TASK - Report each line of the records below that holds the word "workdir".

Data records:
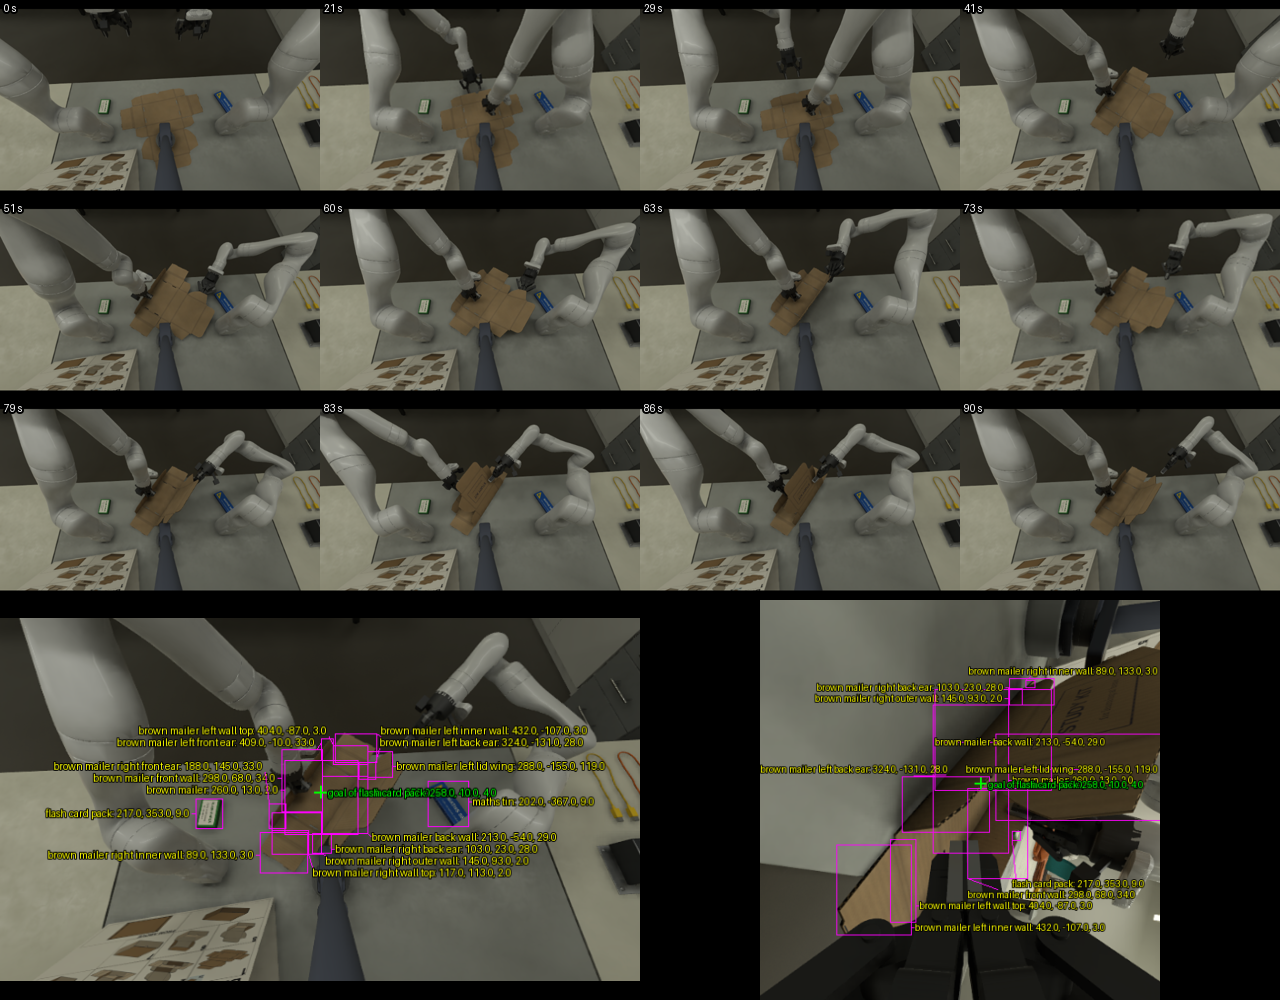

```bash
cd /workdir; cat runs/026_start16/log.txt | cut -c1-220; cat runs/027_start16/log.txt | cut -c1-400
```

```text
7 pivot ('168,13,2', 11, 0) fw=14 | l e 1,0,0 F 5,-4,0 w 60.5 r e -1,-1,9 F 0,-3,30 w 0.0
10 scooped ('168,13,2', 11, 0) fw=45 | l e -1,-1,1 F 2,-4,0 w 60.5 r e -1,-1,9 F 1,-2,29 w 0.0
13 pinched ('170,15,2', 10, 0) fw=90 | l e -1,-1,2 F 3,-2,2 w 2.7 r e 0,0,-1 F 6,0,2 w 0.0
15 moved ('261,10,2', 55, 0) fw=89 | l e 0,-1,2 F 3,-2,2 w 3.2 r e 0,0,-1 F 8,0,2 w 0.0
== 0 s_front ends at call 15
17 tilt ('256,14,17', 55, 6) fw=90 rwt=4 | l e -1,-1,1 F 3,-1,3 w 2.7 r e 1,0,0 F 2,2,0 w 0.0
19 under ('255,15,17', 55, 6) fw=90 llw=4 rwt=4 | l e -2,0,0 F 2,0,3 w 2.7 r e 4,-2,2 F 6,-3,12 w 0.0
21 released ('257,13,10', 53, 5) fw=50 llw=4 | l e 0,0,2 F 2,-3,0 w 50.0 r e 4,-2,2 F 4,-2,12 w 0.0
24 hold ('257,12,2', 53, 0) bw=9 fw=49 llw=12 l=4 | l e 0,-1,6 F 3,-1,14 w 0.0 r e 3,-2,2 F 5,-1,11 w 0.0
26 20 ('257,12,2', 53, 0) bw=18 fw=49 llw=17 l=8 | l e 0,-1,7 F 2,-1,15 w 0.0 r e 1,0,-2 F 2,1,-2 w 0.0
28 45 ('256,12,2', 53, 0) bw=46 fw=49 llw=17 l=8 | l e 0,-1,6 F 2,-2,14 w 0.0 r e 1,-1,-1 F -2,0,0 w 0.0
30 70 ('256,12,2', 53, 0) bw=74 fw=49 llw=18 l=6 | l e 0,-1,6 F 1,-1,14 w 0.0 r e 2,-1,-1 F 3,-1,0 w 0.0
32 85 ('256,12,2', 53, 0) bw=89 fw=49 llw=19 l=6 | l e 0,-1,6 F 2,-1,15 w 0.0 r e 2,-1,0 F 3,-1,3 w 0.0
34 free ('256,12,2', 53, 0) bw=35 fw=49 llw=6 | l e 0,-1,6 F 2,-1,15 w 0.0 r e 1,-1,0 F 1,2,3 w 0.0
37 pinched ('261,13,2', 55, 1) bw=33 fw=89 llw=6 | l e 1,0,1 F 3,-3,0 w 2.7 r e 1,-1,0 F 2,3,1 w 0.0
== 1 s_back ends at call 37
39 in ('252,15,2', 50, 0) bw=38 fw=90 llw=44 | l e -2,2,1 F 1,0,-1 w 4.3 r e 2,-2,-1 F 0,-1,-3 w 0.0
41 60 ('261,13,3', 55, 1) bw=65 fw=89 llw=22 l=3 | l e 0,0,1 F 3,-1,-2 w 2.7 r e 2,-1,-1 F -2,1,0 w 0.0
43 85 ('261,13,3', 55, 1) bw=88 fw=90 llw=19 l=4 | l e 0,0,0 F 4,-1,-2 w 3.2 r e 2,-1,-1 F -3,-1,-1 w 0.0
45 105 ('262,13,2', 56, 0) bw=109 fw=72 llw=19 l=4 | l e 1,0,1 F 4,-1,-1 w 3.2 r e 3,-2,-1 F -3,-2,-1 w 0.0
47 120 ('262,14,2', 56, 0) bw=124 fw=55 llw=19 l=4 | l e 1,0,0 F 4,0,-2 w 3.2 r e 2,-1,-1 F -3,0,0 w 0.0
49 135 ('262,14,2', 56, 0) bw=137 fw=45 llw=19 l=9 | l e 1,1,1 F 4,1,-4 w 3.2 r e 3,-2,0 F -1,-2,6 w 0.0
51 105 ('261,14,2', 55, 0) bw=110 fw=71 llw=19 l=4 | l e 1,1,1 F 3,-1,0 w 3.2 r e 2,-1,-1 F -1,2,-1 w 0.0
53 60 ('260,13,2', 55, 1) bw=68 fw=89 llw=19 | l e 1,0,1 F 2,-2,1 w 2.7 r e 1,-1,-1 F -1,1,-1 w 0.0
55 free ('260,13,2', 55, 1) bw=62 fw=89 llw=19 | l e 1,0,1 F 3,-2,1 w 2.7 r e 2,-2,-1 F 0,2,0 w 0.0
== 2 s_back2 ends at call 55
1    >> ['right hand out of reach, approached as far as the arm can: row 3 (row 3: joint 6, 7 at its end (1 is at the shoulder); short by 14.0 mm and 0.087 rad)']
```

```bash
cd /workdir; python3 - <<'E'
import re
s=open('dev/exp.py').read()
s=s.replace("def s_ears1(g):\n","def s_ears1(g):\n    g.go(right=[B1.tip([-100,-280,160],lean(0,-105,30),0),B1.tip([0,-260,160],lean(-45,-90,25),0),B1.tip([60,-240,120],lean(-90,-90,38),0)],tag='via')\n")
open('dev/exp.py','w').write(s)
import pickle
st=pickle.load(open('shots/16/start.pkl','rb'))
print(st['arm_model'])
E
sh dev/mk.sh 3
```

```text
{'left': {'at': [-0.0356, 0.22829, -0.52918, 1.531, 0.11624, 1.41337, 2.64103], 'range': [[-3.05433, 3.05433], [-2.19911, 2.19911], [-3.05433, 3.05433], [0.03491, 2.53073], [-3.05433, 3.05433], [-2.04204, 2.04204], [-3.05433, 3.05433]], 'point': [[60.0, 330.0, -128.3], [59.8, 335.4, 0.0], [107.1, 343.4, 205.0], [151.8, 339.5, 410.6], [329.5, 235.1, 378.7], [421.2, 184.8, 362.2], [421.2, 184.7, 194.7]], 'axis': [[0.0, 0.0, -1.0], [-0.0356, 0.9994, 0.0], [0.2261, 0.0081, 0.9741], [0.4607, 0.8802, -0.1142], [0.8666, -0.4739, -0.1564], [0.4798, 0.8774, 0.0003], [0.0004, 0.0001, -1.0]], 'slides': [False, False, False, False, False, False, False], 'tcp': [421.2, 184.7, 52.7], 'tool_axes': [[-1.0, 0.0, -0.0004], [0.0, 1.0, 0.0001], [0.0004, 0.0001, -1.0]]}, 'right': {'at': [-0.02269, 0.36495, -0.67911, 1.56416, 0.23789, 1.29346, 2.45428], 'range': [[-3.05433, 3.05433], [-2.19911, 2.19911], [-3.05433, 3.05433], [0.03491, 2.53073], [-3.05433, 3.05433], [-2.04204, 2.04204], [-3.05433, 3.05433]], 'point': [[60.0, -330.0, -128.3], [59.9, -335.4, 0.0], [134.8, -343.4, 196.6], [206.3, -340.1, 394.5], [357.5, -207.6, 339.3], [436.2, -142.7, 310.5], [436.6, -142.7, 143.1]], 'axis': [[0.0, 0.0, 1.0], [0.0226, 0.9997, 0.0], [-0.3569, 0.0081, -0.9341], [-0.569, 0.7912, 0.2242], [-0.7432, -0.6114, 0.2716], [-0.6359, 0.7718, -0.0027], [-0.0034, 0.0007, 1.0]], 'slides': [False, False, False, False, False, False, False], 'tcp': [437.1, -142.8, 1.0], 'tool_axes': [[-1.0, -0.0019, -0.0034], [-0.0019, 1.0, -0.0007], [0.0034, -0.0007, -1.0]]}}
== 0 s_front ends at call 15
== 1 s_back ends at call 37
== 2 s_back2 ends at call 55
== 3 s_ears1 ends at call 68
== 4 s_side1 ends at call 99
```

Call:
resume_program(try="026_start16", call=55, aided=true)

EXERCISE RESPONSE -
cd /workdir; cat runs/026_start16/log.txt | cut -c1-220; cat runs/027_start16/log.txt | cut -c1-400
cd /workdir; python3 - <<'E'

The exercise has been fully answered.